As if the different strains and variants of COVID-19 weren’t enough to bedazzle our minds, we now have another thing to wrap our minds around – Long COVID. Wondering what it is? We’re here to help you understand just that. Let’s talk about it, shall we?
What is Long COVID?
Long COVID is a term used to describe the long-term symptoms and effects some COVID-19 survivors experience for weeks or months after the initial illness. As the CDC explains, these symptoms can be ongoing, returning, or new.
This makes many wonder about the difference between Long COVID and regular COVID-19 symptoms and how we can distinguish between the two, as some people have symptoms lasting for several days after getting the virus.
How to Distinguish between Long COVID and Regular COVID-19 Symptoms?
While there is no diagnostic procedure to confirm if a person is suffering from Long COVID, the CDC places a 4-weeks mark to distinguish between these long-term post-COVID conditions and regular COVID symptoms. It is at four weeks that most people who get the virus start to feel better. If someone doesn’t, it could be a sign of Long COVID. The exact diagnosis is made by a healthcare provider based on health examination, details of COVID-19 diagnosis, and health history. It’s not an easy diagnosis to make, even for health professionals, though.

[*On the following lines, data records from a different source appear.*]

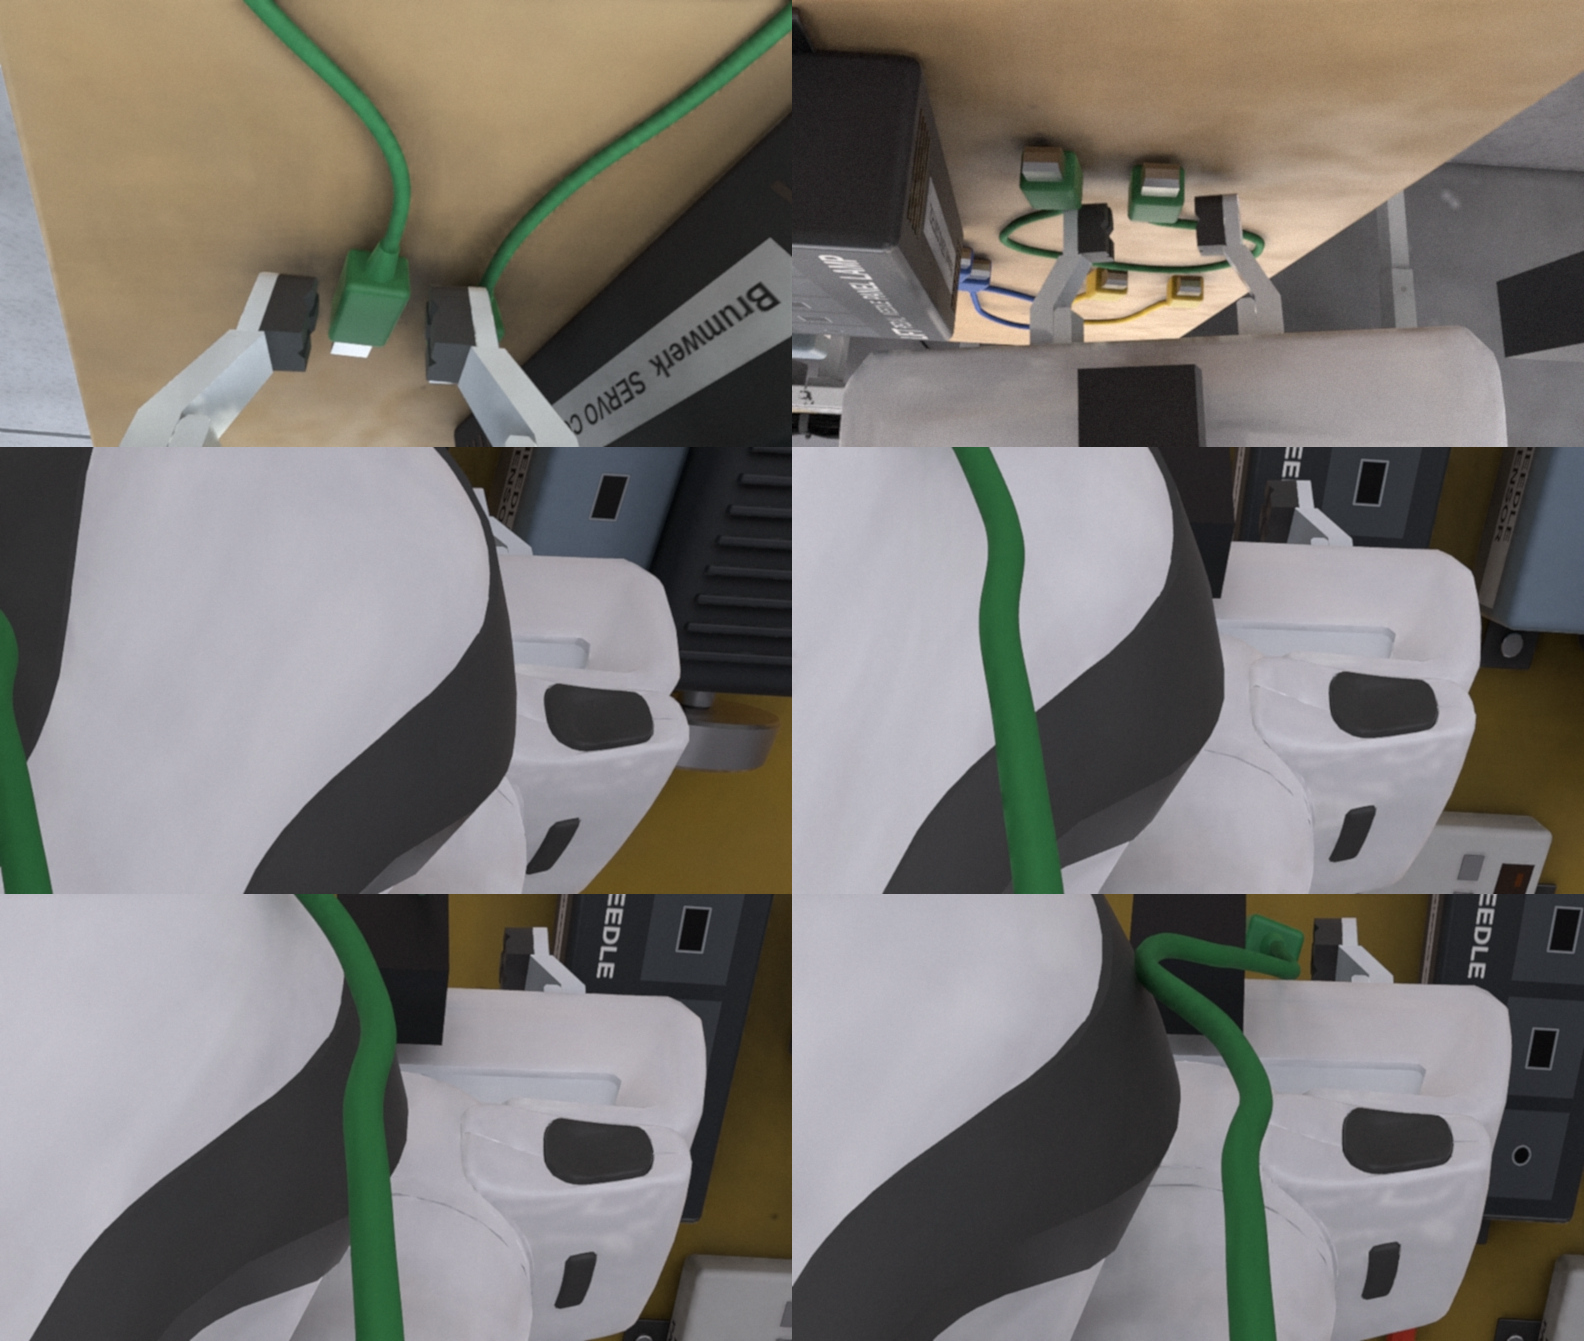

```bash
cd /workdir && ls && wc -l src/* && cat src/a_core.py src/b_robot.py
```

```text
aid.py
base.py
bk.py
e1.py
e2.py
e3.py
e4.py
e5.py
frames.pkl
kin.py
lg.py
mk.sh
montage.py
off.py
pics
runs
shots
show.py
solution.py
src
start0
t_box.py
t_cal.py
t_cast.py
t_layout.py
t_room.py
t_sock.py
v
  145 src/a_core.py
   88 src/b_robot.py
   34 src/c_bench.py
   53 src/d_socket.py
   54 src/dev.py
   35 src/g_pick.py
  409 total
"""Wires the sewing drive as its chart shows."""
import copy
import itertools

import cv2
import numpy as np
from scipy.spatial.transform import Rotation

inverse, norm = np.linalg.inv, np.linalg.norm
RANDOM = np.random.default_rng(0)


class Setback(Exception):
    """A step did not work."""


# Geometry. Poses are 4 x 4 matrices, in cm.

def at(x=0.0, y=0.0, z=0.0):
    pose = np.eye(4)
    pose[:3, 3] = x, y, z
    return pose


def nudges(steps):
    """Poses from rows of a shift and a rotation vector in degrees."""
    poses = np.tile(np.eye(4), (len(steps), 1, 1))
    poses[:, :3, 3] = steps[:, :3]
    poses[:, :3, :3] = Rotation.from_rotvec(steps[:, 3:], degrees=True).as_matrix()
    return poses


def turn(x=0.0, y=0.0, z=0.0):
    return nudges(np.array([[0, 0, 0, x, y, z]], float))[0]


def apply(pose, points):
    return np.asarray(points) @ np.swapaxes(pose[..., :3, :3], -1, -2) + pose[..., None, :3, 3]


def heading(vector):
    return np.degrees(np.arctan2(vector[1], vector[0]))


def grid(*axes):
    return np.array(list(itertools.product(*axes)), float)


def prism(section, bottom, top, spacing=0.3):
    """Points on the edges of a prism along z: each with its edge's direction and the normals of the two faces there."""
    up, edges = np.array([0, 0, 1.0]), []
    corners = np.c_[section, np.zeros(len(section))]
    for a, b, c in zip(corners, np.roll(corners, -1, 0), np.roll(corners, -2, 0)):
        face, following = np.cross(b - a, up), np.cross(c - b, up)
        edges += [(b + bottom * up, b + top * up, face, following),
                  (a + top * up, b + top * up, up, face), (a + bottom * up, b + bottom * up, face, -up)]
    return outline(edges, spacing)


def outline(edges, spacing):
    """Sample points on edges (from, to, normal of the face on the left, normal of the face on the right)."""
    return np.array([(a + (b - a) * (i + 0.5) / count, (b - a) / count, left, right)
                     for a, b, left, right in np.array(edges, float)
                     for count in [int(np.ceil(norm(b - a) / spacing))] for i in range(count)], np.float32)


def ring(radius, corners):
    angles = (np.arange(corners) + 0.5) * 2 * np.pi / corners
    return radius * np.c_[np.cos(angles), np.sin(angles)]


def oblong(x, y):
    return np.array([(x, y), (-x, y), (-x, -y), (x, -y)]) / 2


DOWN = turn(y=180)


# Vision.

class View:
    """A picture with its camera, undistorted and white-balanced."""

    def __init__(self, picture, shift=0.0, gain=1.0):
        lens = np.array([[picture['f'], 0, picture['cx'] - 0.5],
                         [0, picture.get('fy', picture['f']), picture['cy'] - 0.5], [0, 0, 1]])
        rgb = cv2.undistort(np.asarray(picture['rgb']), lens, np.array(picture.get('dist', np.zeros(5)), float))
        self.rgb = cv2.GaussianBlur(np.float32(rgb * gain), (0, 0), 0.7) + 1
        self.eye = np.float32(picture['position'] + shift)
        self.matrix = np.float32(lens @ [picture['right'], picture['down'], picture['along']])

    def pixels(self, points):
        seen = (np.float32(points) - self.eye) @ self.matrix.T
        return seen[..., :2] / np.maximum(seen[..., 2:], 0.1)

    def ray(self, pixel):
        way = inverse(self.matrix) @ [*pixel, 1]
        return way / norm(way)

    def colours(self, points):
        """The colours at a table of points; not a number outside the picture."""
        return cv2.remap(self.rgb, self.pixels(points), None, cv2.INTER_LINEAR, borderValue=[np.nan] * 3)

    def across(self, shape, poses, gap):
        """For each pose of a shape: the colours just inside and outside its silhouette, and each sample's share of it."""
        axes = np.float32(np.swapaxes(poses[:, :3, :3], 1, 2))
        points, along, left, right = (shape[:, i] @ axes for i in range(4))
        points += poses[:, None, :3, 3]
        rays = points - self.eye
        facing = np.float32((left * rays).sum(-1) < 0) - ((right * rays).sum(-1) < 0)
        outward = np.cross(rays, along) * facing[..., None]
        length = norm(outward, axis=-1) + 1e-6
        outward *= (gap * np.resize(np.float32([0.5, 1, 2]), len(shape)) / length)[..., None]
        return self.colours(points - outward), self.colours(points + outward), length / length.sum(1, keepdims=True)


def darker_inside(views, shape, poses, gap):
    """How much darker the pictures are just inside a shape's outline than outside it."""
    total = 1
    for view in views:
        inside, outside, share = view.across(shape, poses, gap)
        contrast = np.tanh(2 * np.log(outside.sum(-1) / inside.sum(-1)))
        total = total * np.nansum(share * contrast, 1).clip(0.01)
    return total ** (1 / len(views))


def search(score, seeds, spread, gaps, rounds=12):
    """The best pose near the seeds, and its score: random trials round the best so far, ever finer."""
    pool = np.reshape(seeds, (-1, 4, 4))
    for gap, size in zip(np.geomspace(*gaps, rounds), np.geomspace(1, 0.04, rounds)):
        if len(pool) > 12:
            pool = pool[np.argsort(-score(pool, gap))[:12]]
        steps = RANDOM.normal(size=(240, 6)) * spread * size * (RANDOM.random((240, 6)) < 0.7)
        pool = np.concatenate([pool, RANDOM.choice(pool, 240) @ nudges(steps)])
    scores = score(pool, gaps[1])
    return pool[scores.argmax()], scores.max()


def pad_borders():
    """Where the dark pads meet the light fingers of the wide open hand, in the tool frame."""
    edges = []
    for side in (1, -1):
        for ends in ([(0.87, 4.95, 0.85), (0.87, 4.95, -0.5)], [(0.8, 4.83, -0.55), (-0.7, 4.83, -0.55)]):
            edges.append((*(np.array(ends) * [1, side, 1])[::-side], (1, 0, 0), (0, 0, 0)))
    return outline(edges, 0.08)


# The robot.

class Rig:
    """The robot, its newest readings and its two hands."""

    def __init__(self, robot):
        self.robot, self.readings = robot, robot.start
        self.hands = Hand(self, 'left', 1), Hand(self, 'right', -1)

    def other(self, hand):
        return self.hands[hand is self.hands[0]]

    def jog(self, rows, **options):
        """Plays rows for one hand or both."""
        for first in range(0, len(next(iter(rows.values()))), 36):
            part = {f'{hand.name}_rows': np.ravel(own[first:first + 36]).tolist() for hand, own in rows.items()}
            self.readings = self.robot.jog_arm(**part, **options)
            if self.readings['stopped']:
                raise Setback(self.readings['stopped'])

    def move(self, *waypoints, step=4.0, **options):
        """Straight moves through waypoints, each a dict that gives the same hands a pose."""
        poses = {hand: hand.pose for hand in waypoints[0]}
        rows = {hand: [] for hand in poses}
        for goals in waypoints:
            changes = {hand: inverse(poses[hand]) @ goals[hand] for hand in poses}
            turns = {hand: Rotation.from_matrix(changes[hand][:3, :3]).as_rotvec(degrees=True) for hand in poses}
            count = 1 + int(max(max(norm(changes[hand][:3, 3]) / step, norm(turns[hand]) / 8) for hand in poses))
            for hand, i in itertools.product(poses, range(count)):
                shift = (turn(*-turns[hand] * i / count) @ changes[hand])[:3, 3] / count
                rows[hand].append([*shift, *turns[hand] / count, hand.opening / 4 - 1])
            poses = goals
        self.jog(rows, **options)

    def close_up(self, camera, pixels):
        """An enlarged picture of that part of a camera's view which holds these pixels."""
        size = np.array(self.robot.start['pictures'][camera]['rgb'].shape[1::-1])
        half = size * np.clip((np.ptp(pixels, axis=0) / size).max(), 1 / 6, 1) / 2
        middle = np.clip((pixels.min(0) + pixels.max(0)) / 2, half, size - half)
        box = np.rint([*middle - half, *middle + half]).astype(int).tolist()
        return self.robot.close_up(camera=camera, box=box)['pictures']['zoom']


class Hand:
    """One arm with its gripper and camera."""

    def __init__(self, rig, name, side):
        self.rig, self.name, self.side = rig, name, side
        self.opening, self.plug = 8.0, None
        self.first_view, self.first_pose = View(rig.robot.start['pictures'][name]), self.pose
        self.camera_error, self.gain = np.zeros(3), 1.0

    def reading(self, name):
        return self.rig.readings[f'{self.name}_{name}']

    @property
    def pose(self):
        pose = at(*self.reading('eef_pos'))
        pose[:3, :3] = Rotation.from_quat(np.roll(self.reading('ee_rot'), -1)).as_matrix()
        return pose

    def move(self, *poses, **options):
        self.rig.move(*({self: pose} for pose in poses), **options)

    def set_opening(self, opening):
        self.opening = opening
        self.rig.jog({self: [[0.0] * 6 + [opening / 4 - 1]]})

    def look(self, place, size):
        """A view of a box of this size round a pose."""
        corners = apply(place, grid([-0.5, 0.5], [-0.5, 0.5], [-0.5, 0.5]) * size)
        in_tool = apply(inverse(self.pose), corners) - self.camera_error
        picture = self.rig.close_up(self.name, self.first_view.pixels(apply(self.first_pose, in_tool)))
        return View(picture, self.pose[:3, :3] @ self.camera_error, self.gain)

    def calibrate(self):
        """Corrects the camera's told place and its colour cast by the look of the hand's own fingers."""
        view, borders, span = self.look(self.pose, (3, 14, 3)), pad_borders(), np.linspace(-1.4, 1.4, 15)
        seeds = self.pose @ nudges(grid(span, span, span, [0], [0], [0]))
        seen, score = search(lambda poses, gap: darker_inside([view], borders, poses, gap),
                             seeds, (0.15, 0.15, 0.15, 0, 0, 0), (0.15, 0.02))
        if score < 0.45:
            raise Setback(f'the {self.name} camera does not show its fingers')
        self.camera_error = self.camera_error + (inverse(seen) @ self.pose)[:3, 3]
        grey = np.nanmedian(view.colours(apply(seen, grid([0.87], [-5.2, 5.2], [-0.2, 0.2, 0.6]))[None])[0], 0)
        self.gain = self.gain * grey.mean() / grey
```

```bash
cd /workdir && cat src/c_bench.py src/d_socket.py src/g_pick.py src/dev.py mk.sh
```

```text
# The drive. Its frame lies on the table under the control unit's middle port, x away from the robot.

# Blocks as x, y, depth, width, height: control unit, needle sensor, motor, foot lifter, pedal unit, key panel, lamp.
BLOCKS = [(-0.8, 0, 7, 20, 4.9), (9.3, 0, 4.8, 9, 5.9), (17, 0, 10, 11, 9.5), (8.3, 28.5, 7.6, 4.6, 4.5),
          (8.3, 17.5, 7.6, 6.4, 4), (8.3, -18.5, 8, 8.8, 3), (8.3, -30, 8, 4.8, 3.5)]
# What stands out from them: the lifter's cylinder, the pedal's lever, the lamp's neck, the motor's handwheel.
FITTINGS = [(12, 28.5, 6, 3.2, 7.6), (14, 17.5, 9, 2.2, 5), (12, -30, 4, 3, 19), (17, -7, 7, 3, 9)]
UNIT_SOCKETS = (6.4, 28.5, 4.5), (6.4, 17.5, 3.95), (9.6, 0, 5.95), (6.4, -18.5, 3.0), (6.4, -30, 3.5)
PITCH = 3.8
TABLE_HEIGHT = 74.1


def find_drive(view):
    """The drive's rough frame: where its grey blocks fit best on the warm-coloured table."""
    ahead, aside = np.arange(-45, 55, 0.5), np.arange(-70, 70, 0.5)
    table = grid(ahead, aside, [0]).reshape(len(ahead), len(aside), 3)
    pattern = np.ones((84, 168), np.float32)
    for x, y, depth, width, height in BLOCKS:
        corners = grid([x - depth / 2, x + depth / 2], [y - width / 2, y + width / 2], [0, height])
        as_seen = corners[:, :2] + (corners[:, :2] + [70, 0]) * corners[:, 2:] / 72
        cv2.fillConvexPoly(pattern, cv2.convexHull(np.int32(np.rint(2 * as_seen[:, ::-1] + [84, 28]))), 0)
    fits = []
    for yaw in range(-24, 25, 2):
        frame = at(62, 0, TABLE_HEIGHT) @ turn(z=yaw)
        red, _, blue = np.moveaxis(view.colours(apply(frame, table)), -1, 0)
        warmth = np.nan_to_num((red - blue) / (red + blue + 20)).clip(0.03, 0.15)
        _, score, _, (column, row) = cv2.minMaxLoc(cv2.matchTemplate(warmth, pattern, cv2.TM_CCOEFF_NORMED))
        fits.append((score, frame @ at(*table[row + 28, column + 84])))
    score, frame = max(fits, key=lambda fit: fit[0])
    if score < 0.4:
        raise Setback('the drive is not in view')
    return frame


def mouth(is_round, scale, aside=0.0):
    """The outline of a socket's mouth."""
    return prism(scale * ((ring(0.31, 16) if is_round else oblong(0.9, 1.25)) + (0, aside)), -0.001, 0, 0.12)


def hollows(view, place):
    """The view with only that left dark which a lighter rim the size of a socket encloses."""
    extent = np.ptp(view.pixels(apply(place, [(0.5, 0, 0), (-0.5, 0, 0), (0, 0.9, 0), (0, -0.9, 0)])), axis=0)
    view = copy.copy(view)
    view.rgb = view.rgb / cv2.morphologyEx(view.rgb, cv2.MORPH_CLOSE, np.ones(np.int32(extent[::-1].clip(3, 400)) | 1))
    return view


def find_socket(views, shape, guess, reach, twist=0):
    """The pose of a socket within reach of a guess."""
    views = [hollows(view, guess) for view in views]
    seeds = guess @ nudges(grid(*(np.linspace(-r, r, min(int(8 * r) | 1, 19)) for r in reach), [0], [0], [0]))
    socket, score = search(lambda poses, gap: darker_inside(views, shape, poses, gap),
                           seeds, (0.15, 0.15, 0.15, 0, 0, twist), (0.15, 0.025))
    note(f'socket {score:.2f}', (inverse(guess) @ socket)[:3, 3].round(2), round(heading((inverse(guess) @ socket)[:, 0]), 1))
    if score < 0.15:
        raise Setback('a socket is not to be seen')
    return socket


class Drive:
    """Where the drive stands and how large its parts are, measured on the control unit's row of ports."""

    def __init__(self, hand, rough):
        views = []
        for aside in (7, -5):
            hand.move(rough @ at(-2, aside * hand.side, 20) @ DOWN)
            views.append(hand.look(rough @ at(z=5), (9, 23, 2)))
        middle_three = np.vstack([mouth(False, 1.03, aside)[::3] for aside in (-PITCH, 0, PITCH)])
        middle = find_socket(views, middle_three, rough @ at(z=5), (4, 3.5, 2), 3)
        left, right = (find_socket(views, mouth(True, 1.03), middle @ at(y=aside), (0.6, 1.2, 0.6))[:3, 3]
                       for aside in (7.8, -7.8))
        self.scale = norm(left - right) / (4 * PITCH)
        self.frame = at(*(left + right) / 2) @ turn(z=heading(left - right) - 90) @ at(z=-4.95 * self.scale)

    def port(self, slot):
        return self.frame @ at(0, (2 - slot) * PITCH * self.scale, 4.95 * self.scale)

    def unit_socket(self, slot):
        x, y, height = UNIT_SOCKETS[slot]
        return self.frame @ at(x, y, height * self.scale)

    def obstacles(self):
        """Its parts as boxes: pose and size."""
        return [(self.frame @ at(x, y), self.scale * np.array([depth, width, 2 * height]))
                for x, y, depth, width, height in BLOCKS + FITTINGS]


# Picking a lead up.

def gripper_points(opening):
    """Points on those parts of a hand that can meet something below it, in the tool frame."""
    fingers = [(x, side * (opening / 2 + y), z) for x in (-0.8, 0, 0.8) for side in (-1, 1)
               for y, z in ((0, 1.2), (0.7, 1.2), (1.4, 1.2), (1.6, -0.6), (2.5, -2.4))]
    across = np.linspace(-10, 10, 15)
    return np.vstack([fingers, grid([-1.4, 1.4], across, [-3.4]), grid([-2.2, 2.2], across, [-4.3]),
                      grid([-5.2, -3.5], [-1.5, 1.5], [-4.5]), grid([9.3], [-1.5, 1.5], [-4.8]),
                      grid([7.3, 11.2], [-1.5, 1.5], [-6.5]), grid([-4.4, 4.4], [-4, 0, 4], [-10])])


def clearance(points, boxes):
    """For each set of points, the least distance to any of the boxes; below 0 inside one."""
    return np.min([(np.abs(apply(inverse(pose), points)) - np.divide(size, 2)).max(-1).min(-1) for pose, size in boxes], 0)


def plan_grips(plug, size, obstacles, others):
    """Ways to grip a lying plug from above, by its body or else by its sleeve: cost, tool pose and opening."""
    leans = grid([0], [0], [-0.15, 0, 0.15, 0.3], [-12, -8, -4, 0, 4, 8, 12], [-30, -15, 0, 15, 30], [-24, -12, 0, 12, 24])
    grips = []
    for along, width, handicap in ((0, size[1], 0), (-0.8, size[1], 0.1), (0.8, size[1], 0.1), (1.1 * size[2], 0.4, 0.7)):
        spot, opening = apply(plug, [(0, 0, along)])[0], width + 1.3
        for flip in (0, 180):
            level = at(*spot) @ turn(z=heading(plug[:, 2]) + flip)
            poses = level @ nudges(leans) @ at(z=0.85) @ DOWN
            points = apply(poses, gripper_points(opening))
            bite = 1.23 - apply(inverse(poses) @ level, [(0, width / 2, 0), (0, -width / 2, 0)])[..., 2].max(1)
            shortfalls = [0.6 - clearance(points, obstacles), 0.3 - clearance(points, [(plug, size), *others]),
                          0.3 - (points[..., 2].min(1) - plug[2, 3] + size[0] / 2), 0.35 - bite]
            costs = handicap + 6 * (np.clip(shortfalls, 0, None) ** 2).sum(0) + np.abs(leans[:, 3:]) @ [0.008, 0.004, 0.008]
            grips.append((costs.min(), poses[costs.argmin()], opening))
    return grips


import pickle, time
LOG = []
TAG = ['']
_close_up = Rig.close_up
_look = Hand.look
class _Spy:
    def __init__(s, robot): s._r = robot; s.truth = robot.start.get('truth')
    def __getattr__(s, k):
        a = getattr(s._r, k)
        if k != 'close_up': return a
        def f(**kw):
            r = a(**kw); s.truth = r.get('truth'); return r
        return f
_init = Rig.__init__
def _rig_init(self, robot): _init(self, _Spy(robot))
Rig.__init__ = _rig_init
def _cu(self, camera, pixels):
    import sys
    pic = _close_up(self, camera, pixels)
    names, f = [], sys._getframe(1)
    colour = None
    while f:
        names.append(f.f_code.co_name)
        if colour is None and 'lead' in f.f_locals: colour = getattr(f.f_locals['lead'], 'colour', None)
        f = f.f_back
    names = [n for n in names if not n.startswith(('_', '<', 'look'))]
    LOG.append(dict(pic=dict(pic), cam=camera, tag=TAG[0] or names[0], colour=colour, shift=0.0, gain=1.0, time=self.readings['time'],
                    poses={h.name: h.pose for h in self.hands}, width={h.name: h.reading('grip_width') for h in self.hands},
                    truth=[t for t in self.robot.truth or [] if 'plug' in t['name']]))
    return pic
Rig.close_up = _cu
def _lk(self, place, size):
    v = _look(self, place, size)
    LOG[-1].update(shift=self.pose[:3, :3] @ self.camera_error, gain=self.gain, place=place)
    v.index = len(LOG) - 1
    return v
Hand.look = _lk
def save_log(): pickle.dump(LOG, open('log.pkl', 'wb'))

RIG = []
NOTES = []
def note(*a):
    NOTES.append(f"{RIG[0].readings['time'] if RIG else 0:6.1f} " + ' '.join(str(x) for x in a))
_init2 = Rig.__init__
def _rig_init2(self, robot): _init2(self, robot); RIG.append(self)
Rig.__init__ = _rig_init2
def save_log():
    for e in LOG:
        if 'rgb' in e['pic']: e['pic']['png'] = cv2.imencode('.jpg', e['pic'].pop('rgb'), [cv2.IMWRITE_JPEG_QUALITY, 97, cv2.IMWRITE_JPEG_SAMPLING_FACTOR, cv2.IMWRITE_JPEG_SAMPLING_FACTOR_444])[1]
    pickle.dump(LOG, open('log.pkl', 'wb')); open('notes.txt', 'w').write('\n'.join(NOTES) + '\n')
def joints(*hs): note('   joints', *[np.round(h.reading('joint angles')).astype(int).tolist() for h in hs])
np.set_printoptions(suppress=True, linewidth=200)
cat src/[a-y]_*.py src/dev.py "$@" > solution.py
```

What are the Symptoms of Long COVID?
Just like the actual infection, Long COVID doesn’t affect everyone the same way. People who develop Long COVID can have a wide range of symptoms over different lengths of time. But the following are some of the most commonly reported ones:
● Fatigue or a feeling of tiredness that affects daily routine
● Shortness of breath
● Changes in senses of smell and taste
● Feeling dizzy when they stand up
● Sleep problems
● Brain fog (difficulty thinking and/or concentrating)
● Stomach pain
● Skin rash
● Joint or muscle pain
● Chest pain
● Palpitations (pounding heart)
● Anxiety or depression
Many people with Long COVID have also reported worsening of (certain) symptoms after performing activities that involve physical or mental effort. Women may also experience changes in their menstrual cycles.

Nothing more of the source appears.